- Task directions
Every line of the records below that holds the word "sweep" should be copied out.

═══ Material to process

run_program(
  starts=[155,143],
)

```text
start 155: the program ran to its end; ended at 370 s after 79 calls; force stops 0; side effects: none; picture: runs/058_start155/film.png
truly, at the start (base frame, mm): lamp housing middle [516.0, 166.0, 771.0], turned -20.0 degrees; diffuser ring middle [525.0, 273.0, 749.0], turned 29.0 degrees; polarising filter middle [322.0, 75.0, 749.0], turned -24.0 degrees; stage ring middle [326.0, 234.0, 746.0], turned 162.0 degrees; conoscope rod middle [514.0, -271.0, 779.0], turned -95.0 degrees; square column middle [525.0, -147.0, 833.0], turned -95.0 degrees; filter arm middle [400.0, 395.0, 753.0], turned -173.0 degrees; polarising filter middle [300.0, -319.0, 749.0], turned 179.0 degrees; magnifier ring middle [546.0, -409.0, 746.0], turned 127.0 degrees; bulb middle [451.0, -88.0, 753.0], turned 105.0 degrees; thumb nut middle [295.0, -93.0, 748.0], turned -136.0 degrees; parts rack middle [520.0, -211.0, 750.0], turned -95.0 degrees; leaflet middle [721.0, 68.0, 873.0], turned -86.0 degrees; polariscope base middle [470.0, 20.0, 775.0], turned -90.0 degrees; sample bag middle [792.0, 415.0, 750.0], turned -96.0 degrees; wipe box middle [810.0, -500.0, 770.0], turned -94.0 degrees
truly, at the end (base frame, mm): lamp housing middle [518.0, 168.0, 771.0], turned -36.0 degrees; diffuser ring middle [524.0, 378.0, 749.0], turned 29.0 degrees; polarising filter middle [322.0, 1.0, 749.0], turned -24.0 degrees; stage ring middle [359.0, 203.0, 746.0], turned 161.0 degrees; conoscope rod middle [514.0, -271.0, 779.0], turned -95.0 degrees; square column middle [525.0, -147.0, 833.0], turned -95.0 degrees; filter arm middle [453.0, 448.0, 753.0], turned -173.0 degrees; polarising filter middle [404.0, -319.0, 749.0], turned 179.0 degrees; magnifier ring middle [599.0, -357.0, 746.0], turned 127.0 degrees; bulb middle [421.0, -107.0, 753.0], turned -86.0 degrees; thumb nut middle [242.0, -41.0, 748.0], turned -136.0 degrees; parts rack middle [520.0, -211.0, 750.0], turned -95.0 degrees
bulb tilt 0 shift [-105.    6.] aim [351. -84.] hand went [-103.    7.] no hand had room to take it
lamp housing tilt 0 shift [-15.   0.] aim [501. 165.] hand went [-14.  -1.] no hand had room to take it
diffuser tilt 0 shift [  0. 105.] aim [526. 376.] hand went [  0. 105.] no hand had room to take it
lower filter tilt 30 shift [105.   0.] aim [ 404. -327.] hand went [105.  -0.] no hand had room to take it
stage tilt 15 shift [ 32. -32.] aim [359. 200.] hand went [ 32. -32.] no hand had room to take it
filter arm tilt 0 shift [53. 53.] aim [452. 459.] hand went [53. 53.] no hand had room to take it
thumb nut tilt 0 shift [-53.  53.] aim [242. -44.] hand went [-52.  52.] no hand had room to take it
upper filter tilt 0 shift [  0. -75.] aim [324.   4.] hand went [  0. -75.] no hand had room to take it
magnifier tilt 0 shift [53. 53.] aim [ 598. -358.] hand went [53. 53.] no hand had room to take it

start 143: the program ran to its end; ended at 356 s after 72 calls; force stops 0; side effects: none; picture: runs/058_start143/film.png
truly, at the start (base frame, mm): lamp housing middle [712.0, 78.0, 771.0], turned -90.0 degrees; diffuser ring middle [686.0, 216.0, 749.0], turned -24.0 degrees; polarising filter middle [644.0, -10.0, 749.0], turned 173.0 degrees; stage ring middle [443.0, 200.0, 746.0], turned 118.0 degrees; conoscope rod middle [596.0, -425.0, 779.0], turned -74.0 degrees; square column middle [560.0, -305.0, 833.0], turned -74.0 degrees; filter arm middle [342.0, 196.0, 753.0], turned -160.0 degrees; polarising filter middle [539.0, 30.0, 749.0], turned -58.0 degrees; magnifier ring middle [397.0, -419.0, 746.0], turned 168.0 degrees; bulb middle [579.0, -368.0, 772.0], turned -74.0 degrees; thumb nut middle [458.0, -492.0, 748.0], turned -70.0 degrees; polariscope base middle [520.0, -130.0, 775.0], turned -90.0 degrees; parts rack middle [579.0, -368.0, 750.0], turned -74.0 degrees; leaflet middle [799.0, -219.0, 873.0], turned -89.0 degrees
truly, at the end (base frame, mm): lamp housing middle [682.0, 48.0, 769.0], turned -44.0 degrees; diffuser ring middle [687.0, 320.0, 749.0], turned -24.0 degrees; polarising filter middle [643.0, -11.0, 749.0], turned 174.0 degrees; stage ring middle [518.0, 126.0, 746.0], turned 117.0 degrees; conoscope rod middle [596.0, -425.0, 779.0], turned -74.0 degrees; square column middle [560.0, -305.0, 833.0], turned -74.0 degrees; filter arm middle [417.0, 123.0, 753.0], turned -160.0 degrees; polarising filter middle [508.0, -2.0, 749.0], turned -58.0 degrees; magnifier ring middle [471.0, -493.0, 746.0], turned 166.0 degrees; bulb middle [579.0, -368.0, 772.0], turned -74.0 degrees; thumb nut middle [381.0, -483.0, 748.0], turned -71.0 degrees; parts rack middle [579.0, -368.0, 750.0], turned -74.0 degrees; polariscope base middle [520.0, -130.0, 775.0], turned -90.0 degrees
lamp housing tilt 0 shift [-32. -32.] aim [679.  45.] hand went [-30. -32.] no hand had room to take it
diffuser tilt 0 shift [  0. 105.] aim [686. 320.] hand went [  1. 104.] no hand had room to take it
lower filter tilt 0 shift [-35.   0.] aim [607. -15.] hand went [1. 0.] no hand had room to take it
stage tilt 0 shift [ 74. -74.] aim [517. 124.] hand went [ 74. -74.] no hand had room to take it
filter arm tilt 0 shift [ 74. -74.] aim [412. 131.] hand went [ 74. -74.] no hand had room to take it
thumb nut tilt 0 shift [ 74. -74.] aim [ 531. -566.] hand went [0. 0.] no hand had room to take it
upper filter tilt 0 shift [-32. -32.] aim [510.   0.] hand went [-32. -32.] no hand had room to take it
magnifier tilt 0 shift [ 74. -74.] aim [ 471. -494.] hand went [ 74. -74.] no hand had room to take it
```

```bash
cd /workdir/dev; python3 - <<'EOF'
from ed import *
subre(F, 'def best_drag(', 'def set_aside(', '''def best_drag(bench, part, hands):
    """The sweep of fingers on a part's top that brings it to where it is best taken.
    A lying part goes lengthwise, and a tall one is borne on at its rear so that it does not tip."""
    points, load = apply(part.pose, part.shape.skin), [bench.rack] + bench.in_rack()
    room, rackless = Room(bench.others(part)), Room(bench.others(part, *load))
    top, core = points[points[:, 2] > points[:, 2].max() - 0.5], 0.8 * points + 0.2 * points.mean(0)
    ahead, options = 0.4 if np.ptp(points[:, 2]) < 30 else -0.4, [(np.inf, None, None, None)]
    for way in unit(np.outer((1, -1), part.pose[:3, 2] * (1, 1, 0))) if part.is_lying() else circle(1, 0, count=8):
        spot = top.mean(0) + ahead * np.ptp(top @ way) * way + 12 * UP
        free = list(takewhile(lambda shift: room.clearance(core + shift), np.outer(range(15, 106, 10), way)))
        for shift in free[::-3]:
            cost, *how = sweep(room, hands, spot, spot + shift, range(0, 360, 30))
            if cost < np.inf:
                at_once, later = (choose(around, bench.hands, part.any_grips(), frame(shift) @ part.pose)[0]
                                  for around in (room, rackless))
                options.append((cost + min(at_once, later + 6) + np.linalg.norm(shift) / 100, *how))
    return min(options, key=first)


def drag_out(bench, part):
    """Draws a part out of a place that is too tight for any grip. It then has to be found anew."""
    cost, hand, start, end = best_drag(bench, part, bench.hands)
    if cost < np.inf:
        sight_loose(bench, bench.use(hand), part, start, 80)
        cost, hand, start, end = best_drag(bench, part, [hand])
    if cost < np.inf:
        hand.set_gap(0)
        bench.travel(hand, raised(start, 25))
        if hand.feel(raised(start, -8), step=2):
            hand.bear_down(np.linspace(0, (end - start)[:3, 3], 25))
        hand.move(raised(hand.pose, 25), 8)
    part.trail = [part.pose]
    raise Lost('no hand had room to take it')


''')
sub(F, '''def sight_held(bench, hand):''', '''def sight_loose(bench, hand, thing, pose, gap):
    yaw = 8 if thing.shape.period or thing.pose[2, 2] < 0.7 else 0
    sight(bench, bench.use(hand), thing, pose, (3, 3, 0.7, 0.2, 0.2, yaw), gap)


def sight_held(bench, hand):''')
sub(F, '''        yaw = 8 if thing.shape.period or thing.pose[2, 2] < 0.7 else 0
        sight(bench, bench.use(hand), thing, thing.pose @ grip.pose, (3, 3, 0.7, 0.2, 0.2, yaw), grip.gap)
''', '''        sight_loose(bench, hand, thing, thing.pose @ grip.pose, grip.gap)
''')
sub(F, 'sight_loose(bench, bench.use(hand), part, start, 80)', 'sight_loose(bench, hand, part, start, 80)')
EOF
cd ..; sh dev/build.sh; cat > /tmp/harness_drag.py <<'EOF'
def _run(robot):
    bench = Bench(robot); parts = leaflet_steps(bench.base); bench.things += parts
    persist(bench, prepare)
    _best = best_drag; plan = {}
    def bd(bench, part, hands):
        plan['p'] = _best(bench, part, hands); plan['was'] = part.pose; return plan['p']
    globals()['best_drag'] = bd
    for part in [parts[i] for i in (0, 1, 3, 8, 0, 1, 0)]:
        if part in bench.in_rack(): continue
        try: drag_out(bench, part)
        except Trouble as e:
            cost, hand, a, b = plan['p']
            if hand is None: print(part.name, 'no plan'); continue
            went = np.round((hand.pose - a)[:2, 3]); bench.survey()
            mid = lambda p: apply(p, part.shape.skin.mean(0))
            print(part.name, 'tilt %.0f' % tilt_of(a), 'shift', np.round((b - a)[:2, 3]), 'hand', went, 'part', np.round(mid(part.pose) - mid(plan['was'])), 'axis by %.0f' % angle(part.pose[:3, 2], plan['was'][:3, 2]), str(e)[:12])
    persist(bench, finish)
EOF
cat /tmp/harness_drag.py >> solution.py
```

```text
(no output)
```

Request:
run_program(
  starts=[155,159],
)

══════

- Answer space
    """The sweep of fingers on a part's top that brings it to where it is best taken.
            cost, *how = sweep(room, hands, spot, spot + shift, range(0, 360, 30))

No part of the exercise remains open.